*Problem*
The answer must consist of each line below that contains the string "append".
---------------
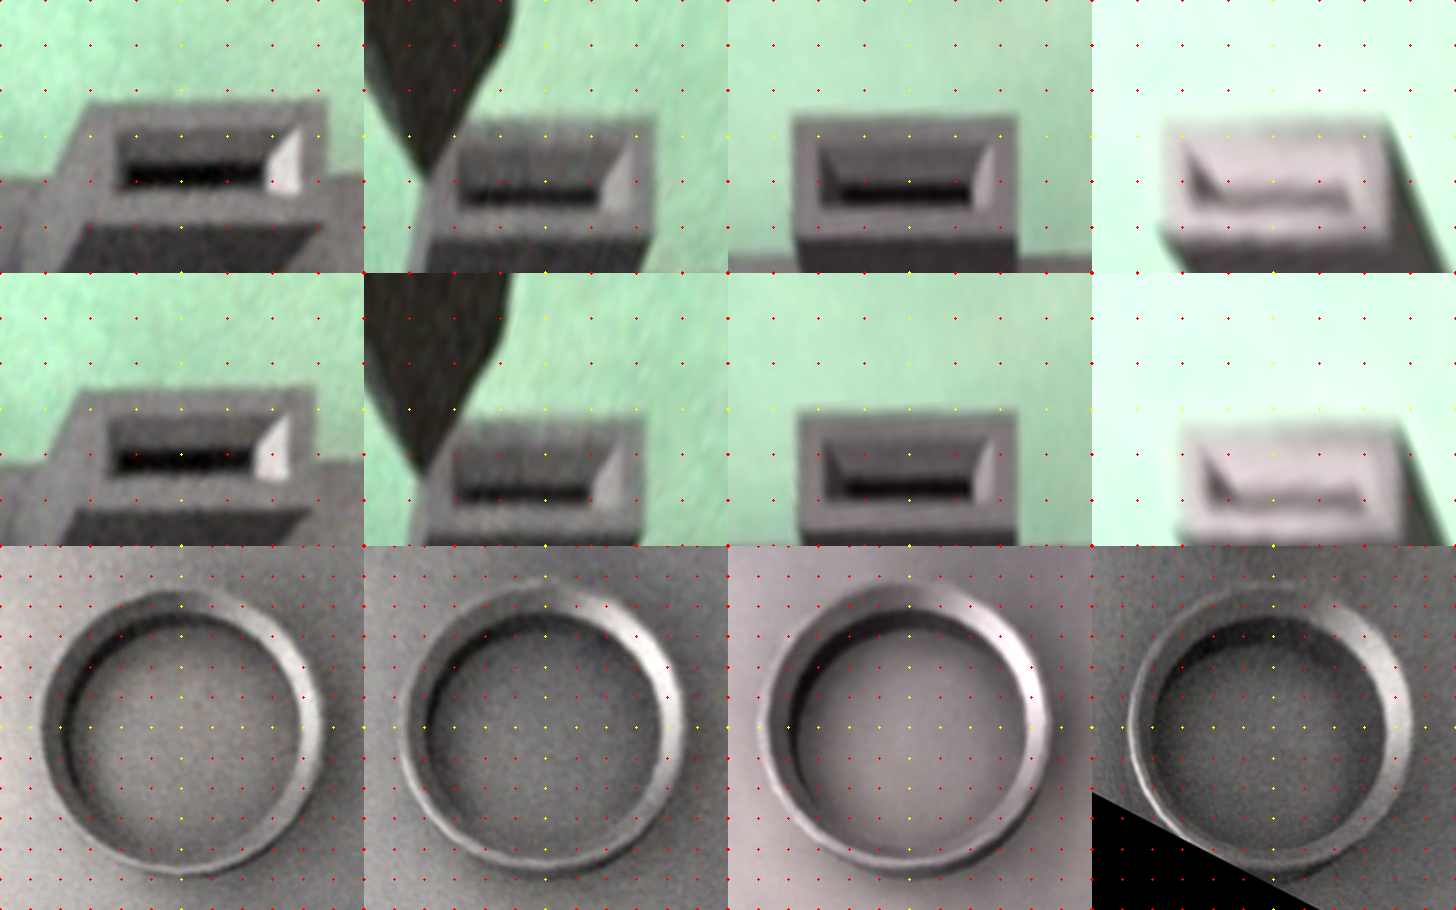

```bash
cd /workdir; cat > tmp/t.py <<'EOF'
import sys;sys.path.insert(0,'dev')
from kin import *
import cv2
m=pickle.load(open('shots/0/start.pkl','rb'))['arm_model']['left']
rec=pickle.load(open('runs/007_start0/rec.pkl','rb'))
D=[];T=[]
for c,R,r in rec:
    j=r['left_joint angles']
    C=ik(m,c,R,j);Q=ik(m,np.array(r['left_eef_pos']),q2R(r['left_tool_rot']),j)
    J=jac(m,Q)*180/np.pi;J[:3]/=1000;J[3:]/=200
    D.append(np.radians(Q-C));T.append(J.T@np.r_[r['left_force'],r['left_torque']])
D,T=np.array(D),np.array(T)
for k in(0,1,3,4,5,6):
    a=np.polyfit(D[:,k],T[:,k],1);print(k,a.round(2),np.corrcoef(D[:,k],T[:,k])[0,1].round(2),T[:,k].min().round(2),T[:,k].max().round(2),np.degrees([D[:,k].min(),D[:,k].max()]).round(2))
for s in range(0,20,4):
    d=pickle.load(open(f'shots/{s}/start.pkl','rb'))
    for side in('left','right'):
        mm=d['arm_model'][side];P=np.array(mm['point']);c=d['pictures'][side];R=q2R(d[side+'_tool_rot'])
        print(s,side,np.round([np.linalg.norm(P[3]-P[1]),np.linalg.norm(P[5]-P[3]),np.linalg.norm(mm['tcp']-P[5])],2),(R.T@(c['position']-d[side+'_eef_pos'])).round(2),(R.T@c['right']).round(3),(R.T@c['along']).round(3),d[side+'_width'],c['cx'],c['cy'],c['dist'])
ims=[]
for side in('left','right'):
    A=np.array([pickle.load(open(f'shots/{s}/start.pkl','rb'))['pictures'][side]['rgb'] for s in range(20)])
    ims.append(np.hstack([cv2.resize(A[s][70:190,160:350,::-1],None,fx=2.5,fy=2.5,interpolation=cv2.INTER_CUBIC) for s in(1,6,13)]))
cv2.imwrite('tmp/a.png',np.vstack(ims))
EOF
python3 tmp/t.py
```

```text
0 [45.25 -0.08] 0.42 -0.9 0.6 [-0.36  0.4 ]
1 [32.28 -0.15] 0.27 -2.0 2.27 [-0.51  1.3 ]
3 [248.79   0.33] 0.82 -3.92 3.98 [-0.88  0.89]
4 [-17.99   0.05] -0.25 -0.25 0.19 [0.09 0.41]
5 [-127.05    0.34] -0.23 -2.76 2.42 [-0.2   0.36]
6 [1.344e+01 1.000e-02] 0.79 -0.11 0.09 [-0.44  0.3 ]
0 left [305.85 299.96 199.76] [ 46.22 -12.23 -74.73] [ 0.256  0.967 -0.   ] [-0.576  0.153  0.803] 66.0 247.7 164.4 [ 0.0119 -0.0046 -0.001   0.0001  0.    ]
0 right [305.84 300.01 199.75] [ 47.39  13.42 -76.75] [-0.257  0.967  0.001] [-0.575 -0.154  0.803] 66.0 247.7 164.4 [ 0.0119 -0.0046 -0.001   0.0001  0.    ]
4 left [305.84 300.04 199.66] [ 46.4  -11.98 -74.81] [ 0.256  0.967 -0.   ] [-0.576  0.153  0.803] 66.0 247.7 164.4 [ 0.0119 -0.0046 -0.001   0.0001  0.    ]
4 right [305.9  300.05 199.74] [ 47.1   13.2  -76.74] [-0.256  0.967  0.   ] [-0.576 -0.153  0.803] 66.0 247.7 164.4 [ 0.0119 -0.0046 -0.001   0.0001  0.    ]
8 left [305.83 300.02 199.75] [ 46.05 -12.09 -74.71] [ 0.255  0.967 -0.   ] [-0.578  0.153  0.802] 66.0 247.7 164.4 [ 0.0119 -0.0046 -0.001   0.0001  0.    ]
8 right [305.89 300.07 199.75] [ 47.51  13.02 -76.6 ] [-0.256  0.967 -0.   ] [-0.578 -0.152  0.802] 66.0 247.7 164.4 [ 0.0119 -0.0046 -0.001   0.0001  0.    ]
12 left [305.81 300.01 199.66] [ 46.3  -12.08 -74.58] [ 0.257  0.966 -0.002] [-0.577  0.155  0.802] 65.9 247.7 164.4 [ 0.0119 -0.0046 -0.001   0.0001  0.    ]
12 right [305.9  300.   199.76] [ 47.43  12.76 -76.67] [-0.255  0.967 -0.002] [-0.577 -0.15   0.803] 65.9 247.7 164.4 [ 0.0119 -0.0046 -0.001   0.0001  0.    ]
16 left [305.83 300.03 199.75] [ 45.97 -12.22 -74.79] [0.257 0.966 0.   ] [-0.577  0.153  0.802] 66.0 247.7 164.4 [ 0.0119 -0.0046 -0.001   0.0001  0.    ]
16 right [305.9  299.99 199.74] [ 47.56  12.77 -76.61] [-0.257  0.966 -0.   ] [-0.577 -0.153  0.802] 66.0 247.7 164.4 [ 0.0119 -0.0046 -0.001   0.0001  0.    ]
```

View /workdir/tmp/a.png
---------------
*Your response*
    D.append(np.radians(Q-C));T.append(J.T@np.r_[r['left_force'],r['left_torque']])
    ims.append(np.hstack([cv2.resize(A[s][70:190,160:350,::-1],None,fx=2.5,fy=2.5,interpolation=cv2.INTER_CUBIC) for s in(1,6,13)]))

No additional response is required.